The post-Labor Day bump in office return is still far below what is needed to restore vibrancy to business districts. Many small businesses that rely on commuters say that sales have been up slightly but are nowhere near prepandemic levels.
Nikita Shimunov, owner of the First Class Barber Shop near Grand Central Terminal in Manhattan, says his business is up 10% to 15% since Labor Day. But it is only half of what it was before Covid-19 because of hybrid work. “Before the pandemic, there were 20 business days per month. Now it’s eight days.”
The office return has also been uneven across the U.S. The New York metro area, which relies heavily on the financial-services industry, saw its return rate last week leap up to 46.6% from 38% one week earlier, according to Kastle. But in and around San Francisco, which has lagged behind most other office districts throughout the pandemic, the rate between those two weeks increased only 2.3 percentage points to 40.7%, Kastle said.
San Francisco restaurants that used to depend on office workers are pivoting. “We do a lot of weddings,” said Tony Marcell, a partner of Wayfare Tavern in the city’s Financial District. Fridays that used to be known for happy hours at the end of the workweek have become “brunch Fridays,” he said, in a bid to capture the stay-at-home crowd.
Owners of office buildings aren’t celebrating, either. Office demand looks unlikely to return to prepandemic levels, brokers and analysts say, as some businesses adopt remote-only work strategies and others downsize to adjust to their new hybrid schedules.
A mere 5% of 187 companies surveyed by consulting firm Gartner Inc. before Labor Day reported that they expected employees to be in the office five days a week. Nearly a third of those that adopted hybrid plans said they had no requirement for the number of days in the office.
U.S. office vacancy stands at 12.4%, the highest it has been in the pandemic, up from 9.6% in the first quarter of 2020, according to data firm CoStar Group Inc.
In a sign that more companies are trying to reduce office space, 230 million square feet of sublease space currently is available, up from 120 million in the first quarter of 2020 and the highest amount since CoStar began tracking the metric in 2005.
Many tenants are postponing leasing decisions until they get a better sense of how new hybrid and remote work patterns will evolve. An index by data firm VTS that tracks companies looking for office space fell 17.5% in July to its lowest reading since February.
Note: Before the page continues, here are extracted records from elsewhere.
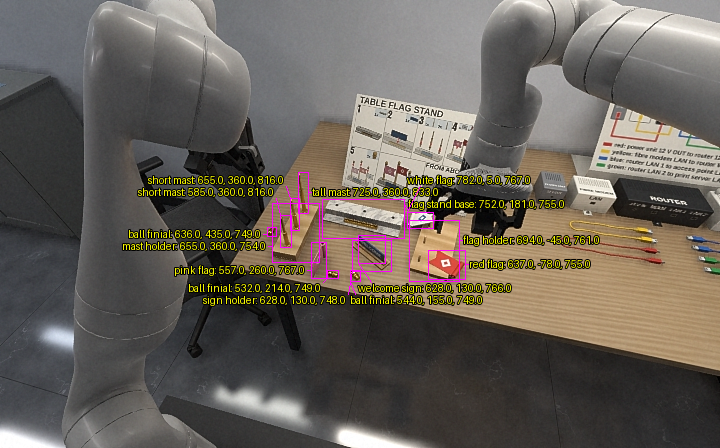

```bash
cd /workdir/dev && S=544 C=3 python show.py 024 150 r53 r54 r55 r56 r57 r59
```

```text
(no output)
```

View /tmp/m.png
“Most companies aren’t in a position to make a 10-year commitment to new office space because they don’t have real confidence in what the future looks like,” said Ryan Masiello, VTS’s chief strategy officer and co-founder.
Some companies also are facing pushback from employees who don’t like the new strategies. A group of Apple Inc. employees who call themselves Apple Together posted an online protest to that company’s three-days-a-week return-to-office plan.
Still, landlords are taking some comfort from a shift in the conversation from one focused on health concerns to one that is more of a tug of war between managers who want workers to return and employees who want more flexibility. That shift decreases the chances that the post-Labor Day boost is transitory.
“Covid-19 has become a part of daily life,” said Ben Brown, managing partner in the real-estate group of Brookfield Asset Management.